- Genre: Drama
- Based on: Fallen Angel by Don Snyder
- Written by: Don Snyder
- Directed by: Michael Switzer
- Starring: Gary Sinise Joely Richardson
- Country of origin: United States
- Original language: English

Production
- Producer: Anne Hopkins
- Editor: Mark Rosenbaum
- Running time: 120 minutes
- Production company: Hallmark Hall of Fame

Original release
- Network: CBS
- Release: November 23, 2003

= Fallen Angel (2003 film) =

2003 film directed by Michael Switzer

Fallen Angel is a 2003 Hallmark Hall of Fame television film directed by Michael Switzer and starring Gary Sinise and Joely Richardson. It was rerun in December 2004 and has been shown since then on the Feeln on-demand movie service, which shows many Hallmark Hall of Fame productions. It is based on the novel of the same name by Don Snyder, who also wrote the teleplay.

==Plot==
Successful California attorney Terry McQuinn looks back on his childhood in Maine. He's the son of a widowed caretaker who is too engrossed in his work to spend much time with his son, possibly out of incurable grief following the early death of Terry's mother. When Terry's father dies, he returns to Maine to take care of and settle his father's small estate. While there, Katherine Wentworth, a New York social worker, asks Terry to re-open a house on the estate that her parents had once owned, wanting to show it to her adopted, blind daughter, Olivia.

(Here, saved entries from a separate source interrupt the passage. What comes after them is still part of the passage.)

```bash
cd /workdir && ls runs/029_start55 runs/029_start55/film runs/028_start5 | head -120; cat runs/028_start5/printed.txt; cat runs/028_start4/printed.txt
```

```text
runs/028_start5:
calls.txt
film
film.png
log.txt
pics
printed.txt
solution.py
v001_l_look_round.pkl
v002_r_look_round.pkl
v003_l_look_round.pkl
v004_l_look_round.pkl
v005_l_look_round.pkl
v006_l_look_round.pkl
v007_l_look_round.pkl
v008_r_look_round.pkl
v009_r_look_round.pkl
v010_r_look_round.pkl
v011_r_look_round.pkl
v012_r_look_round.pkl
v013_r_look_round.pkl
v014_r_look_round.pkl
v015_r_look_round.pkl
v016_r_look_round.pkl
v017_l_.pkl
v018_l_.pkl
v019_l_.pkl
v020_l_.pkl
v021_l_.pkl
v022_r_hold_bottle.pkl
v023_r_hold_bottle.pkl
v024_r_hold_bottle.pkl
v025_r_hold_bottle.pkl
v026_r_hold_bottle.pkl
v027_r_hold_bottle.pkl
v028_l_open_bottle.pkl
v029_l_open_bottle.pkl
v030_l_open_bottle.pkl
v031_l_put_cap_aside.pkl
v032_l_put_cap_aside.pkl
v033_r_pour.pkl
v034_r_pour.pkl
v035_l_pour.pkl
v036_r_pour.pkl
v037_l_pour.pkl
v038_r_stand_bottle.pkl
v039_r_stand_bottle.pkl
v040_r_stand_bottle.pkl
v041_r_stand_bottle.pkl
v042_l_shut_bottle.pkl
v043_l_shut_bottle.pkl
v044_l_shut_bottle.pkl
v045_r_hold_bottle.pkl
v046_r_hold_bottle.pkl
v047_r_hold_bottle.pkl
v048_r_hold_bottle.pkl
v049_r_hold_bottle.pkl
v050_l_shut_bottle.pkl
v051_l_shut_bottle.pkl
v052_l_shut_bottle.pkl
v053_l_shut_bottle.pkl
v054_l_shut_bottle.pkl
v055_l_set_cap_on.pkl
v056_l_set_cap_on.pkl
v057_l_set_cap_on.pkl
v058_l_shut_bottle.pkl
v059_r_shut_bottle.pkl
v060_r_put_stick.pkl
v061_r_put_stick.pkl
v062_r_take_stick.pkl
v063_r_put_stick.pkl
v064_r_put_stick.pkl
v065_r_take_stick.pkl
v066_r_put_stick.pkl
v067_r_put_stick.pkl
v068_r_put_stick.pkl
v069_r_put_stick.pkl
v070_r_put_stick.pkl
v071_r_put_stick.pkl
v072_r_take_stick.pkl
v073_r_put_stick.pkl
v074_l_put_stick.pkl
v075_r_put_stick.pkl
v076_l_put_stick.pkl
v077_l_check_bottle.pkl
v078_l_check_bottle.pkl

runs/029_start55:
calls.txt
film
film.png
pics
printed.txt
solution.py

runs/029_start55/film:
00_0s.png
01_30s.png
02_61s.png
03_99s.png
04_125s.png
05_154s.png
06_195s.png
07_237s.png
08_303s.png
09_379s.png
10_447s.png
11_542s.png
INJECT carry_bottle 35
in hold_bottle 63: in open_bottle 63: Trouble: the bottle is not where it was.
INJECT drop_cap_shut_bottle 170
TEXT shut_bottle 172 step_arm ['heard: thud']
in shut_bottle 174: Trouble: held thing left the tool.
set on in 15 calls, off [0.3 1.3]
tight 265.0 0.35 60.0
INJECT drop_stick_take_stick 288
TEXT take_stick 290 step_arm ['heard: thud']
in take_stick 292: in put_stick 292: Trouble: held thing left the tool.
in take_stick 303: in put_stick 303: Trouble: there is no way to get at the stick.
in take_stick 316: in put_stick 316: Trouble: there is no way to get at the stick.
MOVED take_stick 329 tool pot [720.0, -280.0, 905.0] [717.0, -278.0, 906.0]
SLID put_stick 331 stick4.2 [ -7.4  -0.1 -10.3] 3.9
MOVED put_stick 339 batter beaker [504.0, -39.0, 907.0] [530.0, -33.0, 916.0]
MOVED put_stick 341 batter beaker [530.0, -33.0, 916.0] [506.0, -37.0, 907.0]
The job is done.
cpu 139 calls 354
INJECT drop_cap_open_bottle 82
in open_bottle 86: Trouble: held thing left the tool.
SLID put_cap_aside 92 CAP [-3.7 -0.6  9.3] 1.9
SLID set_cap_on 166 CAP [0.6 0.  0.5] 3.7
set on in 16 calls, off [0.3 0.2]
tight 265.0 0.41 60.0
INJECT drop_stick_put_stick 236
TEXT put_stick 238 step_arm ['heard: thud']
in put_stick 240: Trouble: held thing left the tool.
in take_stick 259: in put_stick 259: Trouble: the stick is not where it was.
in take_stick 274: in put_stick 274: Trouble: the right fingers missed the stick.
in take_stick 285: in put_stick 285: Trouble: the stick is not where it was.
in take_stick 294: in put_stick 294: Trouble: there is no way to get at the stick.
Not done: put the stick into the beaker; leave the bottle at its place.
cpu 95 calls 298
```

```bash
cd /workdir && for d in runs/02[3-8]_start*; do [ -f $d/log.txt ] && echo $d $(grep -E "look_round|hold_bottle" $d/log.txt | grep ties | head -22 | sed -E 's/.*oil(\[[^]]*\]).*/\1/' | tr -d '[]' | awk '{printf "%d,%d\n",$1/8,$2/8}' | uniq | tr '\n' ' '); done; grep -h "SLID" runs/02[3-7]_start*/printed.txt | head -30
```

Terry has flashbacks to his boyhood and his original meeting with Katherine as a young girl, when her parents came to his house one winter. He remembers going with Katherine and her father, a former professional football player, to deliver Christmas presents to hospitalised children, something her father did every year. One night, after the deliveries, her father's car skidded on an icy road and inadvertently killed a mother and her child. Though police ruled it an accident and planned not to pursue charges, Katherine's father disappeared completely. Terry also discovers his own father kept many pictures of their little family for years after his mother died.

When he meets Katherine again, Terry is taken by her warmth and her daughter's love of life. He learns Katherine's father' Charles, isn't dead, as his brother Warren had indicated, but alive and homeless, having worked many years at the hospital, where he still donated Christmas presents annually to children there. Terry becomes uncertain whether to tell Katherine her father is still alive, and Katherine is uncertain about falling in love with Terry.

==Cast==
- Gary Sinise as Terry McQuinn
- Joely Richardson as Katherine Wentworth
- Dave Nichols as Charles Wentworth
- Michael Rhoades as Mac McQuinn
- Gordon Pinsent as Warren Wentworth
- Jordy Benattar as Olivia
- Jake Brockman as young Terry
- Ryan Simpkins as young Katherine
- Rick Roberts as Charles at 30
- Alisa Wiegers as Katherine's mother

== Production ==
Fallen Angel was filmed in and around Toronto.

==Reception==
Fallen Angel was nominated for a PrimeTime Emmy award for its music score by Ernest Troost. Sinise, Richardson, and Benattar won as actors for Character and Morality in Entertainment Awards in 2005, as did Snyder (teleplay), director Michael Switzer, and producer Anne Hopkins.

TV Guide found that Sinise gave "a touching performance", while the Chicago Tribune described the film as a "gentle drama". A review at The Movie Scene stated. "What this all boils down to is that "Fallen Angel" is one of those Hallmark Christmas movies which whilst built on some familiar building blocks oozes charm as well as featuring a pleasant mystery which keeps you watching." Movie Guide praised the film as follows: "is beautifully produced, in the tradition of Hallmark Hall of Fame. It is a movie that deals with overcoming pain and suffering, dealing with the past, learning forgiveness, and seeing prayers answered in unexpected ways, many years after they were uttered. Although it’s a character study, it keeps you on the edge of your seat. Without sex or violence, there is a tangible sense of jeopardy and a concern for these characters". The Toledo Blade found it "light but satisfying".